Люди Истины - Могилевцев Дмитрий
– У него сын есть?
– Чего? – толстяк не понял сперва и даже приостановился. – Нет вроде. Может, от дворцовых баб кто есть. А так пока никого. Куда ему про баб думать, такому.
– Если ты и в самом деле хочешь помочь, то найди ему женщину. Чистую, не тронутую до него. Пусть она ляжет с ним, когда он очередной раз обопьется сонного зелья.
– Вы, вы, – толстяк пробормотал удивленно, – но это же…
Хасан резко повернулся к нему, и толстяк пятился, пока не уперся спиной в стену.
– Ты слышишь меня, Два Фельса? Эта женщина должна понести от него сына. До того, как зачнет сына его жена. И тогда все то, что окажется под моей рукой в Иране, будет и твоим. Ты понял меня, сын Сасана?
– Я понял, – прошептал толстяк, не сводя глаз с Хасановых рук.

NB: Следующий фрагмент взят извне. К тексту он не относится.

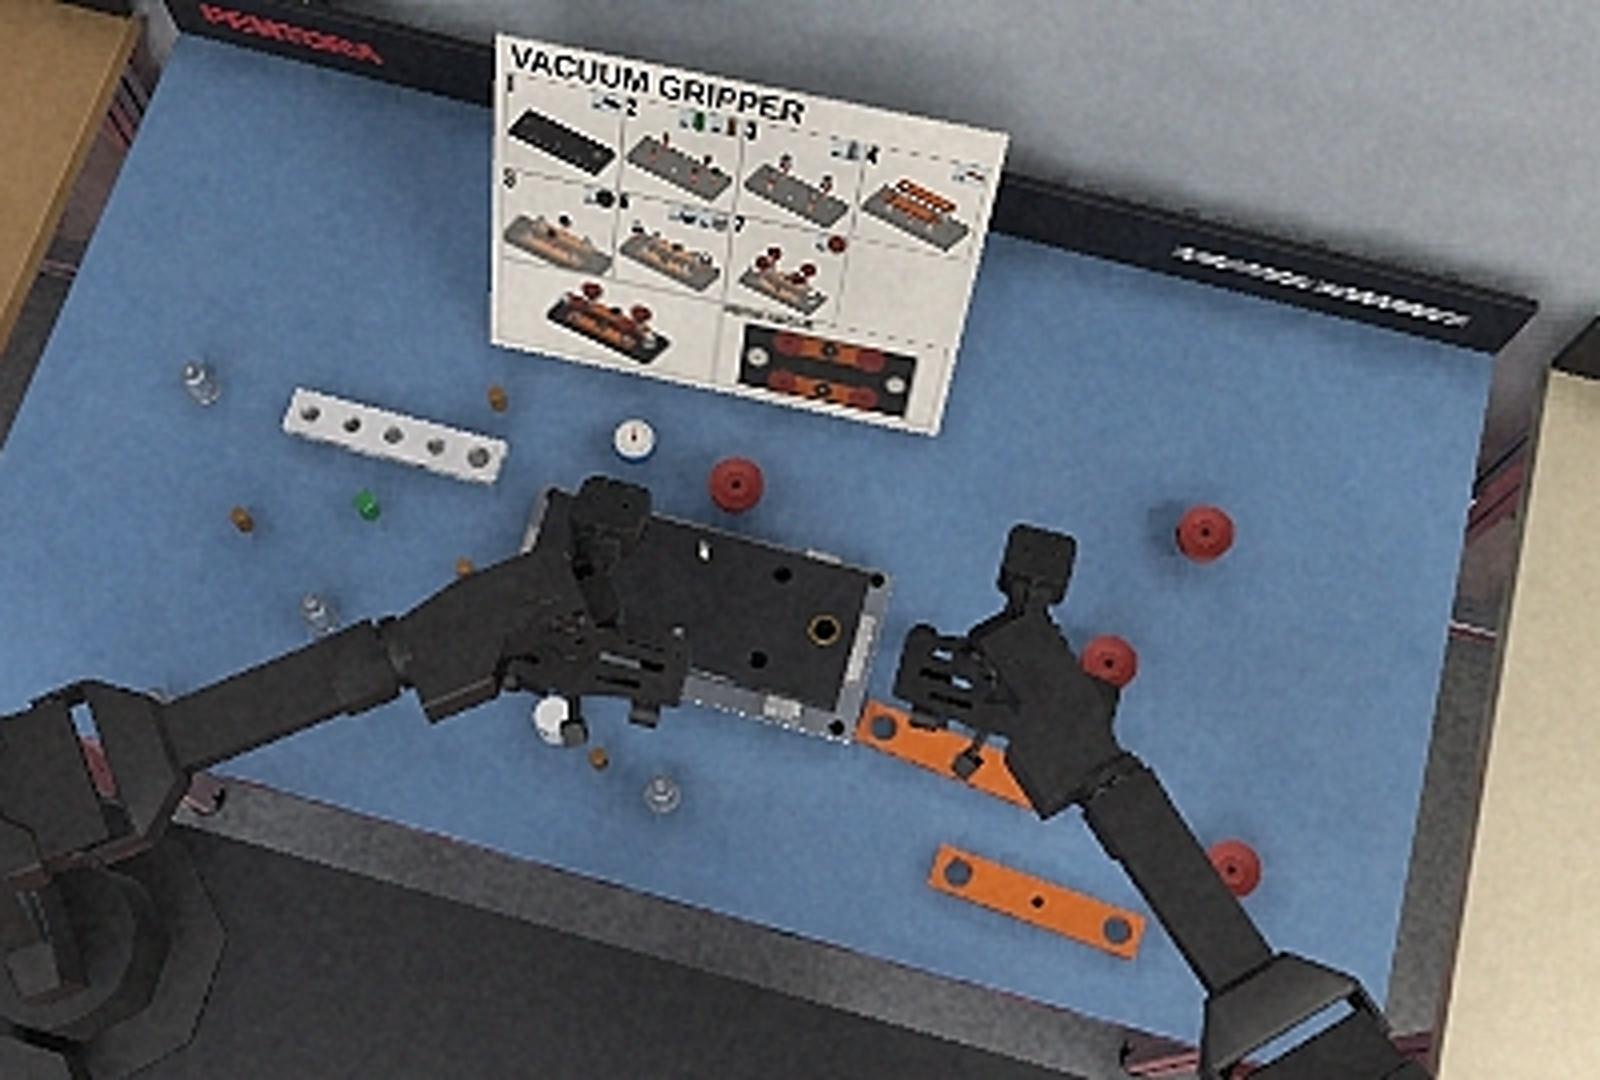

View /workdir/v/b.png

Еще с неделю Хасан жил как и прежде, обдумывая, что же ему делать дальше. Уже полтора года миновало с того дня, когда он увидел врата ал-Кахиры. Больше Дар ал-Илму было нечего ему дать, – кроме бесконечных споров на тысячи тем, от обустройства мира до слоев «батина», тайного знания, скрытого в Матери Книг. Хасану это казалось пустым никчемным суесловием. Истина проста и ослепительна, излишние слова лишь затеняют ее. Для смертного Истина, отражаясь от суетного поднебесного мира, предстает в одном узнаваемом обличье – земной силой, понятной всякому. Силой взять за руку, повести за собой к лучшему, к правильному. К миру, где нет неправды и несправедливости. К большему знанию, открывающему все новые грани единой, ошеломляющей мощи, опрокидывающей все границы и запреты этого мира, – так море разбивает непрочные берега. Для Истины нет запретов, ей позволено все, и предел ей полагает лишь слабая земная оболочка ее носителя.

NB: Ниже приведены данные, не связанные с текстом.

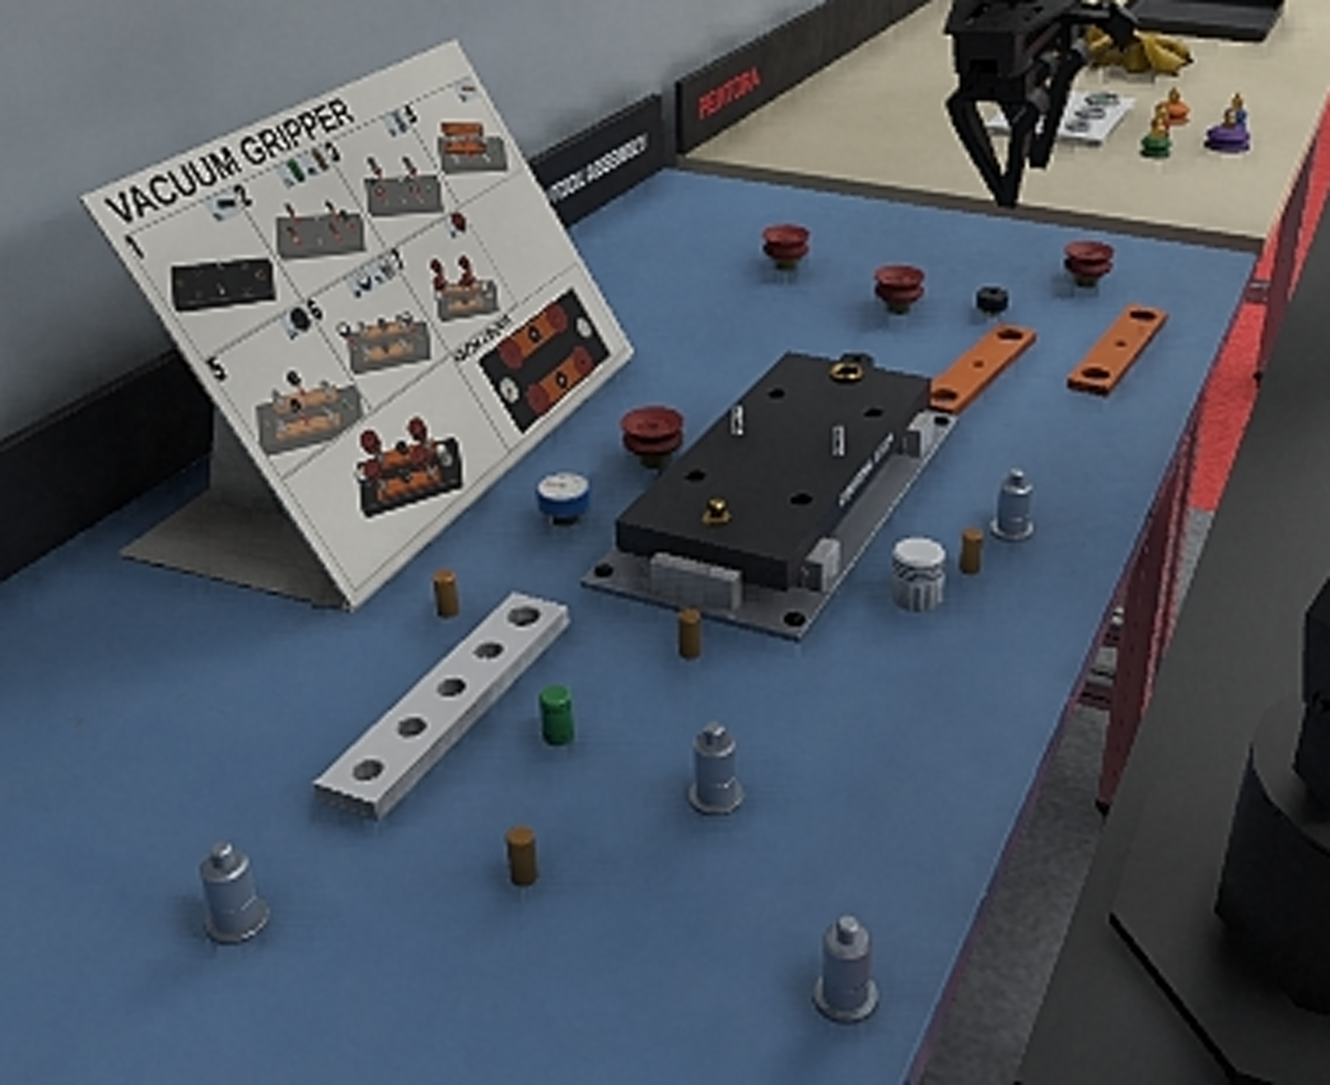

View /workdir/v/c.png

Тогда Хасан впервые отложил книги и стал бродить по городу и его окрестностям как паломник, исполнивший святой долг и просто наполняющий зрение видом диковинной земли. Впервые зашел в ал-Мансурийю, квартал черных рабов у грязного, мелкого Слонового озера, увидел за ними руины ал-Катая, города, так и умершего в младенчестве за полвека до прихода истинного имама. Наняв верблюда и пару проводников, увидел рукотворные каменные холмы, – гробницы древних владык, истреблявших истинно верующих и за то истребленных из самой людской памяти, – никто не помнил, кто они были и на каком языке говорили. Даже копты, поклонявшиеся Исе за много столетий до Пророка, ничего не знали о них. В лучах закатного солнца Хасан смотрел на изъязвленное лицо огромного, львинотелого, человекоголового каменного зверя, прозванного «Отцом Ужаса», – но ничего ужасного не было в нем, а виделась усталая, надменная мудрость.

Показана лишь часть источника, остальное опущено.